Este jardín es obra de alguien que, sirviéndose de envases de plástico de colores netos: amarillo, rojo, celeste, naranja, y sin conciencia de su arte (sin necesitar esa conciencia) recortó sencillas formas para crear una compleja y fantástica botánica de pétalos, estambres y corolas. Precisamente, para no crearla. Vi el jardín, tomé la foto, y a través de la foto vuelvo a ver el jardín en este instante, y me digo que la foto es verdadera, que es fiel a sí misma (las fotos, como los sueños, no mienten): nadie podría afirmar que esas flores son reales, pero tampoco nadie podría negar que las flores están allí, y que "representan" lo que son. Hay un singular paraíso en ese jardín, y también una dádiva. Releo a Herbert Marcuse: “…hoy podemos hacer del mundo un infierno y estamos, como ustedes saben, en el mejor camino para conseguirlo. Pero también podemos convertirlo en todo lo contrario…”.
La última palabra
Sin duda, tengo mucho para decir de Cuba. De aquellos con quienes conversé en el malecón, en un colectivo, en los bares, en las calles. De un maletero, del conductor de un taxi, de nuestro guía a Cienfuegos, Trinidad y Santa Clara, de los escritores que conocí y cuyos nombres no cito para no ofender su pudor y, quién sabe, merecer así su amistad. Podría escribir sobre la educación y el honor del pueblo cubano, sobre su honestidad y su integridad, sobre el prodigio de su música, su pintura y su literatura, y sobre todo, dedicar un párrafo a esa espontánea cordialidad que se les anticipa. Supongo que podría. Pero creo que lo haré mejor relatando una pequeña anécdota: recorríamos con Analía un barrio en La Habana —en esa última hora de la tarde en que las formas se disuelven. La exigua luz en las calles apenas permitía entrever las fachadas de los viejos edificios de puertas y ventanas abiertas, los semblantes de las personas sentadas en los umbrales, o atravesando a paso lento esa urdimbre de habitaciones, espiraladas escaleras, interminables pasillos, patios ciegos, pasadizos. Nos era imposible fijar la vista en algún sitio porque había que mirarlos a todos: a cada objeto, a cada persona. Hasta que unos metros delante nuestro, salió a la vereda (de un salto) un chiquito de no más de diez o doce años. Llevaba en equilibrio un plato con una porción de torta. Lo vimos golpear en la puerta lindera, y al ser atendido por una señora mayor, tras tenderle sonriente el plato, lo escuchamos decir en voz baja: “cortesía”. Se le notaba alegre, ligeramente exaltado, y era obvio que festejaba su cumpleaños, que convidaba con torta a su vecina, que creía en el valor y el sentido de ese acto. Todo resultaba obvio, salvo aquella palabra que, al menos yo, tenía olvidada: “cortesía”. Los próximos minutos caminamos en silencio, sé que los dos evocando el sonido y la intención de esa palabra en la dulce voz de aquel chiquito.
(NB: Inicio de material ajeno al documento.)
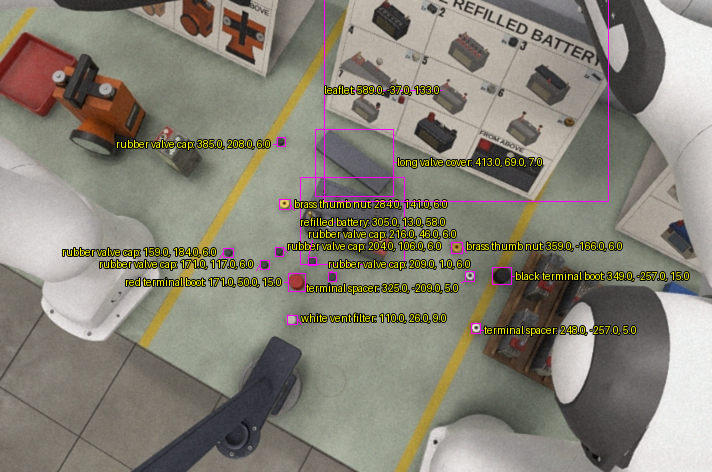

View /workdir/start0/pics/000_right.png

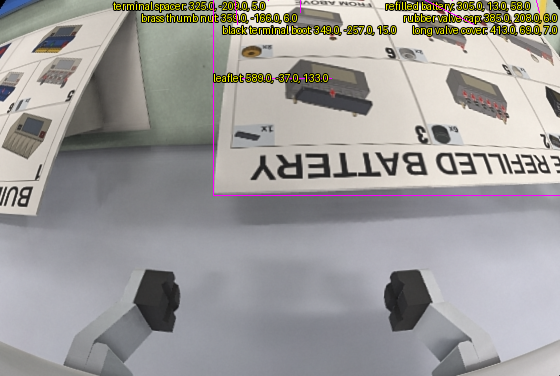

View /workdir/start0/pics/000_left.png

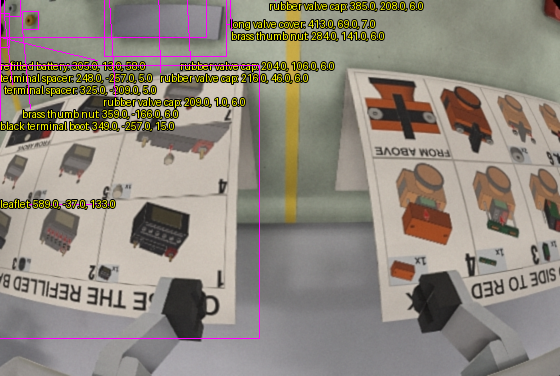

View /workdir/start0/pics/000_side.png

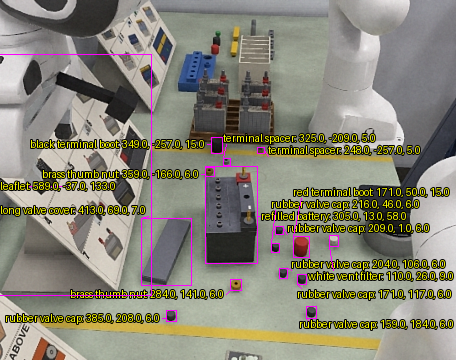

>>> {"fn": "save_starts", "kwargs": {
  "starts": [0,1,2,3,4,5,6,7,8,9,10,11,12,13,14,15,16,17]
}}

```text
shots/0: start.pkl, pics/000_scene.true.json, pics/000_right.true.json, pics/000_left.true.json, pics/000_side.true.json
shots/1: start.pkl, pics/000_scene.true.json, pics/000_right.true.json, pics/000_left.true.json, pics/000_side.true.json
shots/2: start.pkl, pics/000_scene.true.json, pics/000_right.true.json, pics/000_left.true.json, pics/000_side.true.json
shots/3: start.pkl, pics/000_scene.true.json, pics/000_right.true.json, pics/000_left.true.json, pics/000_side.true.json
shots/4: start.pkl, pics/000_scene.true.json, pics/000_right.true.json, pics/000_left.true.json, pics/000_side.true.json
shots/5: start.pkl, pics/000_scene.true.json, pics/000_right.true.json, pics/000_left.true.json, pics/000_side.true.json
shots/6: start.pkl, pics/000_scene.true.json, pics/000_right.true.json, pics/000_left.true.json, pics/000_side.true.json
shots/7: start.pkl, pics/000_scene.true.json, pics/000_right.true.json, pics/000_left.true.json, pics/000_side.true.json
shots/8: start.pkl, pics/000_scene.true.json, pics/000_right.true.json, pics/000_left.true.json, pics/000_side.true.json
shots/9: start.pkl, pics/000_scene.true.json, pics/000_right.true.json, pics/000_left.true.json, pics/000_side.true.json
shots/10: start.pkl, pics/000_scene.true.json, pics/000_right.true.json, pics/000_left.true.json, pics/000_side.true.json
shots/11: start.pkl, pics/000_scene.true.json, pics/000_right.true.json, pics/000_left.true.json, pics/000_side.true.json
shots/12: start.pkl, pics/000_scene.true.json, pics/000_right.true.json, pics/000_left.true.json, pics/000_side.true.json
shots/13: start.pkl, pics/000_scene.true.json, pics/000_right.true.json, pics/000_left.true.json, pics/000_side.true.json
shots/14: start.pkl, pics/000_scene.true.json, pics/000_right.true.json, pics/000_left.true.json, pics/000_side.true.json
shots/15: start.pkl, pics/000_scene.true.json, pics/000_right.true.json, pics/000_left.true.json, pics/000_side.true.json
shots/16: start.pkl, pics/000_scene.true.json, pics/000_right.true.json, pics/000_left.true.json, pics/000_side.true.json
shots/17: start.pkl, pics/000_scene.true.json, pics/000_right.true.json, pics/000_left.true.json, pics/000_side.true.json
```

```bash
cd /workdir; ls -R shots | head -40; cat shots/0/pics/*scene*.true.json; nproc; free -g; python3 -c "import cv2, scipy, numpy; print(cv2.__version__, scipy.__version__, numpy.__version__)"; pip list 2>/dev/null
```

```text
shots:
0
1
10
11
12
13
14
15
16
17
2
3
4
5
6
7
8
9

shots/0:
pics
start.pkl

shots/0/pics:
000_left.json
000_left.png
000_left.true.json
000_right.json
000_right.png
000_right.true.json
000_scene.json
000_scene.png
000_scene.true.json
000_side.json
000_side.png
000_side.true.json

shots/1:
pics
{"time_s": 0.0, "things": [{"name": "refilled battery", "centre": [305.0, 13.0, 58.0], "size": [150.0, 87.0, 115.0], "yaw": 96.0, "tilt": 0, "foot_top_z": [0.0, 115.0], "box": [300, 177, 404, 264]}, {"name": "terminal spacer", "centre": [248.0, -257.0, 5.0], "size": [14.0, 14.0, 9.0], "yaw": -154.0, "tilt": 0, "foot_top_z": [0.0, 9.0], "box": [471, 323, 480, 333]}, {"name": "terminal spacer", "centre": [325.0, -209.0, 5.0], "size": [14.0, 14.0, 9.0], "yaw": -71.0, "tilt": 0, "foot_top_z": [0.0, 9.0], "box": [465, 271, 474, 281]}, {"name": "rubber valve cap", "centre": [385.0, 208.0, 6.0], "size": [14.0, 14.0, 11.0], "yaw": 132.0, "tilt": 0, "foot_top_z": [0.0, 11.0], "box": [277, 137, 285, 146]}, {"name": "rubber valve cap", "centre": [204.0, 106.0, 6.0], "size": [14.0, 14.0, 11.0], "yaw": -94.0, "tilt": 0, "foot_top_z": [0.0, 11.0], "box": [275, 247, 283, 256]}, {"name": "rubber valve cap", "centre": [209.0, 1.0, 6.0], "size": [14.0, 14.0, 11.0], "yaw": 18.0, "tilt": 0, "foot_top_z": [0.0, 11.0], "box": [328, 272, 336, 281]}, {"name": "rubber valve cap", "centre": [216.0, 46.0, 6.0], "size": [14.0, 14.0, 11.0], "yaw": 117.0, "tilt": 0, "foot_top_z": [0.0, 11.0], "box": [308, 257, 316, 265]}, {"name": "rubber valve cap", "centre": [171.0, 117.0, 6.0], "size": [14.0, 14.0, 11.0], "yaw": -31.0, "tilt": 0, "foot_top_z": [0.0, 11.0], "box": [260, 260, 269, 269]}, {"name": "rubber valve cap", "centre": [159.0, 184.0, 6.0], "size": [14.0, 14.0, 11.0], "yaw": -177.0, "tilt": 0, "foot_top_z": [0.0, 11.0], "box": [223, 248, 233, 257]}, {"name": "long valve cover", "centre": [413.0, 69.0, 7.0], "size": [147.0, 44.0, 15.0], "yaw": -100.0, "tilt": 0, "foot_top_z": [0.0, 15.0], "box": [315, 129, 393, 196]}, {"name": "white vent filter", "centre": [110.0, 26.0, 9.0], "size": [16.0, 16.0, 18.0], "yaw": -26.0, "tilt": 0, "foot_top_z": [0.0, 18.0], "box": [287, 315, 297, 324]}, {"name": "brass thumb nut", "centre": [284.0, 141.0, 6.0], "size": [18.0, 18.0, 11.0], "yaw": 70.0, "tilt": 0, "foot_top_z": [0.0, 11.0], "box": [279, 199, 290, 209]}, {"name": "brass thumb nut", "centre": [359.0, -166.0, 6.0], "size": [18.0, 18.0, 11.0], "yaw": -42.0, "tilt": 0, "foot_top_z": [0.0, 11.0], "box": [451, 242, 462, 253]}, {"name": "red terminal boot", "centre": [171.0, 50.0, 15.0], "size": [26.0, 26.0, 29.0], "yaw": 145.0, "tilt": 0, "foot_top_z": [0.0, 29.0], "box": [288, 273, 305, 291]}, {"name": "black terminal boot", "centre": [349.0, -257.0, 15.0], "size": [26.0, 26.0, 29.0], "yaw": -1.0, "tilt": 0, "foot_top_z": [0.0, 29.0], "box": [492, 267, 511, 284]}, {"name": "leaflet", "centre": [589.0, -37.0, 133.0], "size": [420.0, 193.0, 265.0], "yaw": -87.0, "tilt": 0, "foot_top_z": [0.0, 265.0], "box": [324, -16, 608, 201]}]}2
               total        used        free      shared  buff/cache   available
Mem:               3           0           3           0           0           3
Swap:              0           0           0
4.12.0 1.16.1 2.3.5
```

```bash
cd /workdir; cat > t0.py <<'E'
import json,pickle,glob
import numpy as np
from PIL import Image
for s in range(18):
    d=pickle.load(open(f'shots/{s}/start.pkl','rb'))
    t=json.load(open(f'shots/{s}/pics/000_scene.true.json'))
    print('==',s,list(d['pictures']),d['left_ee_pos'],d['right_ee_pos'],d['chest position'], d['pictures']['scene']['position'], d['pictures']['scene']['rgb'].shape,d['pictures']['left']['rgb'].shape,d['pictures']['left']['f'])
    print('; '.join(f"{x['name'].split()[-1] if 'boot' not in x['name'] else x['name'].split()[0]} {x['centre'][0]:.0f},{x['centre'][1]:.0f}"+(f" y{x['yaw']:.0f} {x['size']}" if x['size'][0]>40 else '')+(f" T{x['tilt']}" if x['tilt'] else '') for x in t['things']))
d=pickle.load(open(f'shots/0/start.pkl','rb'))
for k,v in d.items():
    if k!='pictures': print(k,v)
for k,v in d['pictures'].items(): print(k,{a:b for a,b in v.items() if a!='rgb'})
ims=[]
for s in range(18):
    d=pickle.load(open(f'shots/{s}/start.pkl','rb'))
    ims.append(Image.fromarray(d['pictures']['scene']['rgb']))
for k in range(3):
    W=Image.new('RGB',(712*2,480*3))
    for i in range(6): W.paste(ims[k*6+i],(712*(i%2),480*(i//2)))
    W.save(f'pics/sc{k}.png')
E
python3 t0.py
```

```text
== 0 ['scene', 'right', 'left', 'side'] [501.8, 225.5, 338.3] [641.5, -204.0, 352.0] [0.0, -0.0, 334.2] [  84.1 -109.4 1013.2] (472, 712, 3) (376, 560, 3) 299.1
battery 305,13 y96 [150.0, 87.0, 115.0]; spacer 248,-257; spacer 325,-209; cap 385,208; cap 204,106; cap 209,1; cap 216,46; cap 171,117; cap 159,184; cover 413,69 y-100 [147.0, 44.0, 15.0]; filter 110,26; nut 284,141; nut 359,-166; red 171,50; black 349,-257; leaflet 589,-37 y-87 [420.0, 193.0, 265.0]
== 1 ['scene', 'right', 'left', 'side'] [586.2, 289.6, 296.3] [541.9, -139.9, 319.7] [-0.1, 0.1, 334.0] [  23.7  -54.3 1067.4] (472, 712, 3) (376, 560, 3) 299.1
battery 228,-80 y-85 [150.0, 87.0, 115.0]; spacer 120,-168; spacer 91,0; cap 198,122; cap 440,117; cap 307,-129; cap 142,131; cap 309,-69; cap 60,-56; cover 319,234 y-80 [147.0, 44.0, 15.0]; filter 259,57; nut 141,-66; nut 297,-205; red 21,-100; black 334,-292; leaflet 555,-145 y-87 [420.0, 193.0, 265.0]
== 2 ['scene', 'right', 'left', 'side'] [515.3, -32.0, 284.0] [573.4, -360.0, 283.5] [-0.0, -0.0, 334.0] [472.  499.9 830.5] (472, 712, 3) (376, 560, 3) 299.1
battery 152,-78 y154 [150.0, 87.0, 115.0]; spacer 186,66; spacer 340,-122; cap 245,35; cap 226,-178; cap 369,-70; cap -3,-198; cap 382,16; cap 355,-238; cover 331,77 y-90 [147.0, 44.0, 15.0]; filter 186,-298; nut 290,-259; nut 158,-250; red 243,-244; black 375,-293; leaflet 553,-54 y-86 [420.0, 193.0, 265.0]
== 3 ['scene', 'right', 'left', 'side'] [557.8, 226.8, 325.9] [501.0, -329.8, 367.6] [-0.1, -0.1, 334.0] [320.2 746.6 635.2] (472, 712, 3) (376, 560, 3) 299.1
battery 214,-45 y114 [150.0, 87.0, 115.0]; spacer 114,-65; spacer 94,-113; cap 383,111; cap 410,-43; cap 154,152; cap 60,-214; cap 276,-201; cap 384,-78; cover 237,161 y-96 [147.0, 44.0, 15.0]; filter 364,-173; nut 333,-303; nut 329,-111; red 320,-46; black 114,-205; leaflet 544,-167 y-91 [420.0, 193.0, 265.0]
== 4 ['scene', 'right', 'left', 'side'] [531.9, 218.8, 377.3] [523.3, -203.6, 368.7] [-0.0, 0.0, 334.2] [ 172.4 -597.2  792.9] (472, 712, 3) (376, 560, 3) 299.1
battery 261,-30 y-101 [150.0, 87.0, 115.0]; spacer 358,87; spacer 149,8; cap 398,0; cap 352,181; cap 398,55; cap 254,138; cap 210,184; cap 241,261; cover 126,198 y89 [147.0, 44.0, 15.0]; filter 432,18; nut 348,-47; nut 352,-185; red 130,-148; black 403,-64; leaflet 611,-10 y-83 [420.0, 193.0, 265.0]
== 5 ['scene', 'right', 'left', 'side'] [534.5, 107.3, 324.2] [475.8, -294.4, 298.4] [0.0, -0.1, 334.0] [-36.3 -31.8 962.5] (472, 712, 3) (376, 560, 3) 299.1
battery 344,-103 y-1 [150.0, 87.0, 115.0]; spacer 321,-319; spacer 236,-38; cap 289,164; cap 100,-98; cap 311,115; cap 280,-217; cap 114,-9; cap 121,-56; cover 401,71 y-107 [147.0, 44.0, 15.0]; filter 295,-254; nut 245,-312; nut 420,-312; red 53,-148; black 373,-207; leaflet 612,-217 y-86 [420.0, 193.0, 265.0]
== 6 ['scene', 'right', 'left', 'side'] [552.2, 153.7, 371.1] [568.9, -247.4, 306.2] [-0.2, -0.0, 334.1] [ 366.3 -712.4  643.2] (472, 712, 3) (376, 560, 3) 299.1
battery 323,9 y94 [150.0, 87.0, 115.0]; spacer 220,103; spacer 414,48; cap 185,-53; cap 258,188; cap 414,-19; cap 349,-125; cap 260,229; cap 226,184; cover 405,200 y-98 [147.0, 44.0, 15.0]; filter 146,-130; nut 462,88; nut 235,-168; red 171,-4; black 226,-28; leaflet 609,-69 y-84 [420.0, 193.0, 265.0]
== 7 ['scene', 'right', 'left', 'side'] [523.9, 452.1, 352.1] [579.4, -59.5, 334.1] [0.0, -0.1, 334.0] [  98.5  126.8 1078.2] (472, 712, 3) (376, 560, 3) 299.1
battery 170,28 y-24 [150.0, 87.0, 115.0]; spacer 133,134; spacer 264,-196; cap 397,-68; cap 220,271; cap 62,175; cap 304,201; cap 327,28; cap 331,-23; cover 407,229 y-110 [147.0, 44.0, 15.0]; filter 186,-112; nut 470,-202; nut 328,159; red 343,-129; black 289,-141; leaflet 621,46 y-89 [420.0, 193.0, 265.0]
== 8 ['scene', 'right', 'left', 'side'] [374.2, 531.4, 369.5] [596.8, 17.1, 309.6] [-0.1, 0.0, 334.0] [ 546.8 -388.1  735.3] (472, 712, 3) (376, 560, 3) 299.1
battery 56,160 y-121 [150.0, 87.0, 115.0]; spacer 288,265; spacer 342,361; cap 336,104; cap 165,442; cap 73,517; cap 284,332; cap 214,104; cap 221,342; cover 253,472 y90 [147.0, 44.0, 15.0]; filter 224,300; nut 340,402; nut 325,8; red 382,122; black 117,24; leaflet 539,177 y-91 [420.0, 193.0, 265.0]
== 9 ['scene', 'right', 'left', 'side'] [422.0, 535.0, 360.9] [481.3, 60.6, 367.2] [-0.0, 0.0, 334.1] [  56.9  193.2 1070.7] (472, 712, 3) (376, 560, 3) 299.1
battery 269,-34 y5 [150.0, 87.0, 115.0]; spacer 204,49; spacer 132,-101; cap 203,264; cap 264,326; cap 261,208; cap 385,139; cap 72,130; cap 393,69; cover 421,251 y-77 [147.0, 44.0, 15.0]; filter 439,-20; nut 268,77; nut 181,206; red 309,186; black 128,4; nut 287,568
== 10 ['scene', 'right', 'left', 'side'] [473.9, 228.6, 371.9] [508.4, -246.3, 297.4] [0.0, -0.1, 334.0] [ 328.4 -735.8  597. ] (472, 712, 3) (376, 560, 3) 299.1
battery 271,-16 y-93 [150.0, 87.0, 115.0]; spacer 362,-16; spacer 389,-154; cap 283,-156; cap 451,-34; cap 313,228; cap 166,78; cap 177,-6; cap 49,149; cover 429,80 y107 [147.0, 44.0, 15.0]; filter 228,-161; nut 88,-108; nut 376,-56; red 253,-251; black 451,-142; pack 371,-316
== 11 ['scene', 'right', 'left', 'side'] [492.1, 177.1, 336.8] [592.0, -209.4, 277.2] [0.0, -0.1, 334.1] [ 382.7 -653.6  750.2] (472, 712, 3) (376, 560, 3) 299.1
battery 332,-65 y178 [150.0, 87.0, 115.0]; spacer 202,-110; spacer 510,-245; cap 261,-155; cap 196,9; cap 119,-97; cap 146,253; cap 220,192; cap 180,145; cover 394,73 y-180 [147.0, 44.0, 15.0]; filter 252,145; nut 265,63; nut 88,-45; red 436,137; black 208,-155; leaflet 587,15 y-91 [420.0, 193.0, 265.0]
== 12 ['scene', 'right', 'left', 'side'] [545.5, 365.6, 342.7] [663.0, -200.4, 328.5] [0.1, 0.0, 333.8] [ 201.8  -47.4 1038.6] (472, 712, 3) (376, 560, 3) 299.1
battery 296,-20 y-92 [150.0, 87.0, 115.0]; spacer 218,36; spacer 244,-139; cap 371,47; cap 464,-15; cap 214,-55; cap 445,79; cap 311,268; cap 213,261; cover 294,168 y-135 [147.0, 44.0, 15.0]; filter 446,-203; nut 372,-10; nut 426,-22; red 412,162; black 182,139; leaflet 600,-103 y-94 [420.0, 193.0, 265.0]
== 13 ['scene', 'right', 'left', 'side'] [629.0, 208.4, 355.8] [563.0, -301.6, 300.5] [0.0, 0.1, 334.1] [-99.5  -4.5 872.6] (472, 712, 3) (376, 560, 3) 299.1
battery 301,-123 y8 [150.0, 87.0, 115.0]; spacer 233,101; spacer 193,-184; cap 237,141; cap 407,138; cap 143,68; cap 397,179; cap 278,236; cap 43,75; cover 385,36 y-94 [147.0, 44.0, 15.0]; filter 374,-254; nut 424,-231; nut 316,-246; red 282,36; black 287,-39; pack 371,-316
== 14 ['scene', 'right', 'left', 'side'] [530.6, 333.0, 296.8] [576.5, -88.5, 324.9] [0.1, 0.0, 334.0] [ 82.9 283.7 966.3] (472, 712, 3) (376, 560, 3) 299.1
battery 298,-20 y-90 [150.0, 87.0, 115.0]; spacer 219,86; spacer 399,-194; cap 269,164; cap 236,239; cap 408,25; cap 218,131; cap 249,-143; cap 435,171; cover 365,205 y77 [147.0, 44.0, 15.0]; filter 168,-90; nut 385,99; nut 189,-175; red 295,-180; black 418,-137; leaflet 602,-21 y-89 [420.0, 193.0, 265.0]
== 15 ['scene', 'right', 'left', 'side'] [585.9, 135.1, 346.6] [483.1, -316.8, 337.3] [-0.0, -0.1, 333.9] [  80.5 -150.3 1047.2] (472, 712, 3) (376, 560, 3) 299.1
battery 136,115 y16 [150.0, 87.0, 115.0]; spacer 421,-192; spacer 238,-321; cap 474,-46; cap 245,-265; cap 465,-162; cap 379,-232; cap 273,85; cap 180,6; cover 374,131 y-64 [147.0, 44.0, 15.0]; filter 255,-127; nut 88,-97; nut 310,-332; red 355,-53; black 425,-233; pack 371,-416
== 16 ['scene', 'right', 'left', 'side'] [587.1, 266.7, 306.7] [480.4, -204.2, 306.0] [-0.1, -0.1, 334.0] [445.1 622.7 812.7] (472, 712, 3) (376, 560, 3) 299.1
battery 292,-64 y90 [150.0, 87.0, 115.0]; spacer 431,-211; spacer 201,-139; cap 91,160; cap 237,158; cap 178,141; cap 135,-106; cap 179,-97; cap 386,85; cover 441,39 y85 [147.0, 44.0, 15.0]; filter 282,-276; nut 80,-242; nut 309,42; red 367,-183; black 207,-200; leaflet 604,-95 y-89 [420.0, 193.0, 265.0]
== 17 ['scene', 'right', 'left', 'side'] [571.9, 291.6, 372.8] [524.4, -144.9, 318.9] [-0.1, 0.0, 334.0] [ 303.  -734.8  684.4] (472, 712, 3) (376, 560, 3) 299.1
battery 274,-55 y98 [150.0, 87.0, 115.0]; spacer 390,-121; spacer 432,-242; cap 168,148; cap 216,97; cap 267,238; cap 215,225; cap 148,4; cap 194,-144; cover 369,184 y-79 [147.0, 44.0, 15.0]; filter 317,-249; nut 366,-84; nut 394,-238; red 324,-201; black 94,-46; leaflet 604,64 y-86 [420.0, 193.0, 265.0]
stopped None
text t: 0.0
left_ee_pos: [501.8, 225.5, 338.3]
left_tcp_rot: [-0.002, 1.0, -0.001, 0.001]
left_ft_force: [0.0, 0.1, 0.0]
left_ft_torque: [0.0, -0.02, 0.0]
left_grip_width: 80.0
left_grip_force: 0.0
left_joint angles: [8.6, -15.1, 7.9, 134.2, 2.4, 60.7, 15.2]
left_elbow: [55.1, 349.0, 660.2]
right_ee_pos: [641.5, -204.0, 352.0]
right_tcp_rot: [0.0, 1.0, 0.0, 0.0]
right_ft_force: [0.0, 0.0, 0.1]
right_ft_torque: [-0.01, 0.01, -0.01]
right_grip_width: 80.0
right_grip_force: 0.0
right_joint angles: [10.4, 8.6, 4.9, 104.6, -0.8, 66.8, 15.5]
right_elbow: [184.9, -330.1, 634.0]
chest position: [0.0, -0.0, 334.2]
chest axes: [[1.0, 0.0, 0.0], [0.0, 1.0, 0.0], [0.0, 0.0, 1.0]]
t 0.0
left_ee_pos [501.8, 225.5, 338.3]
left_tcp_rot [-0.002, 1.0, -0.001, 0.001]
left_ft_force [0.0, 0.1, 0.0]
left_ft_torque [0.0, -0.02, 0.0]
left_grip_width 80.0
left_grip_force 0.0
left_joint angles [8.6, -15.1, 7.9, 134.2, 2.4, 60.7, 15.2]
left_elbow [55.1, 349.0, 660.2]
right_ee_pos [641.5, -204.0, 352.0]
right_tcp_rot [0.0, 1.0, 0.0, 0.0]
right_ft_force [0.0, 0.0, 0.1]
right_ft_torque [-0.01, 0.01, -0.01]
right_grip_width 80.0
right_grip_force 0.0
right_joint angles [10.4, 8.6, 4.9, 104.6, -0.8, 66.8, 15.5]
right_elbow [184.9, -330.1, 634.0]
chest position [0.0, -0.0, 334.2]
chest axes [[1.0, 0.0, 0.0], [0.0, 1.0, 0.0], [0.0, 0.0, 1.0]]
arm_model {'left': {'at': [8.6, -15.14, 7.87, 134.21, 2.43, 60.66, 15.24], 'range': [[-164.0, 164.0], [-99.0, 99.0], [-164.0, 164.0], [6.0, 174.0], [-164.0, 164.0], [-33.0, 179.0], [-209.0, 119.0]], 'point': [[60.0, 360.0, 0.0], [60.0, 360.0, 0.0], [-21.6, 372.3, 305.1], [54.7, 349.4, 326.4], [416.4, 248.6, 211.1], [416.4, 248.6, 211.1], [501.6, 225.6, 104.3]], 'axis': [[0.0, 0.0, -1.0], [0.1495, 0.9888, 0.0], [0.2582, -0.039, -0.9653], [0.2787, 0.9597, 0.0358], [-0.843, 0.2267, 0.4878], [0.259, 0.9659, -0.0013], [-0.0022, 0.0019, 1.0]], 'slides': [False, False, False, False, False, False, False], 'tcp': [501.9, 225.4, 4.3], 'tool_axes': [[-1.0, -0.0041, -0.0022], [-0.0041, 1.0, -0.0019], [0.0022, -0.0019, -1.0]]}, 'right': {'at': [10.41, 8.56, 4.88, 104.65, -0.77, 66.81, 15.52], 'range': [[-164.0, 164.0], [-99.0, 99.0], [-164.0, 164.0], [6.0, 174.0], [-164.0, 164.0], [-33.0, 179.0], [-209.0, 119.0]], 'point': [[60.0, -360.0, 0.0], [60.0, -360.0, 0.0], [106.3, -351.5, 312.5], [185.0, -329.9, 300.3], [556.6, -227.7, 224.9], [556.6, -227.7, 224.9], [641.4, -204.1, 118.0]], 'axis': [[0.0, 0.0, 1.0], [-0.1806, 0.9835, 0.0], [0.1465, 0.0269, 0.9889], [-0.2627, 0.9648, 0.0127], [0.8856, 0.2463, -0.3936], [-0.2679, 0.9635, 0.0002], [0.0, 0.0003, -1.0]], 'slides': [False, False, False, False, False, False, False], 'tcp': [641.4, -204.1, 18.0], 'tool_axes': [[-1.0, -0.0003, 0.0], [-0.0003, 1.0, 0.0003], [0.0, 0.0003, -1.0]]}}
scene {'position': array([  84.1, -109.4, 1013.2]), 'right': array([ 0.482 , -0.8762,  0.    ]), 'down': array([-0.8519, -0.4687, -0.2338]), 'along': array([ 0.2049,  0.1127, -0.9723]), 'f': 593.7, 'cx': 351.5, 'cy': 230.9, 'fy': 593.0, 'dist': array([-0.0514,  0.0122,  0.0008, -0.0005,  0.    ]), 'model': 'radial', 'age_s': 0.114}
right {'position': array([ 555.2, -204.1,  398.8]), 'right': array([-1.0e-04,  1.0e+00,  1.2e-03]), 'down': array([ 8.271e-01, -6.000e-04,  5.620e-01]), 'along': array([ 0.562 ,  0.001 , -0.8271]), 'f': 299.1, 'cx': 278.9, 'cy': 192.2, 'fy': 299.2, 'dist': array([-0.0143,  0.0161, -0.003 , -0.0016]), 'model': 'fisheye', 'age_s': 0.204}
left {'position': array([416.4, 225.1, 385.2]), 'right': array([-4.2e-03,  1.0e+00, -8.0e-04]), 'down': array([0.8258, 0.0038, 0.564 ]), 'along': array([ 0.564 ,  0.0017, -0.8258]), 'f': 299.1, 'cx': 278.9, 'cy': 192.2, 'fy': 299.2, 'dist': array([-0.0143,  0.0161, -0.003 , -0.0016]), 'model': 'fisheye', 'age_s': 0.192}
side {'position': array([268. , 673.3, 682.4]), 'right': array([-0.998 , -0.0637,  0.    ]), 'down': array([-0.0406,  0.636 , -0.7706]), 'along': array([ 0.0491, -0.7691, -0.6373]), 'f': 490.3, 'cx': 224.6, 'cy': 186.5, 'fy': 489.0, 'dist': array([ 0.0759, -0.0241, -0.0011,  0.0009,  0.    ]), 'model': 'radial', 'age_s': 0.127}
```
Eso fue todo: la última palabra. Pronunciada en el musical idioma de la isla, la del Atlas y la de mi ilusorio mapa. Un país que profesa el sentido sagrado de la existencia, en el que pocas cosas son necesarias y esenciales, donde el trabajo y el conocimiento son herramientas de libertad, y la igualdad —ellos lo saben; intentemos saberlo— no es igualitarismo. Porque a cada instante, con solo estar allí, se nos aclara que antes que una idea y una lucha, la Revolución fue y será un sueño que Cuba sueña por nosotros.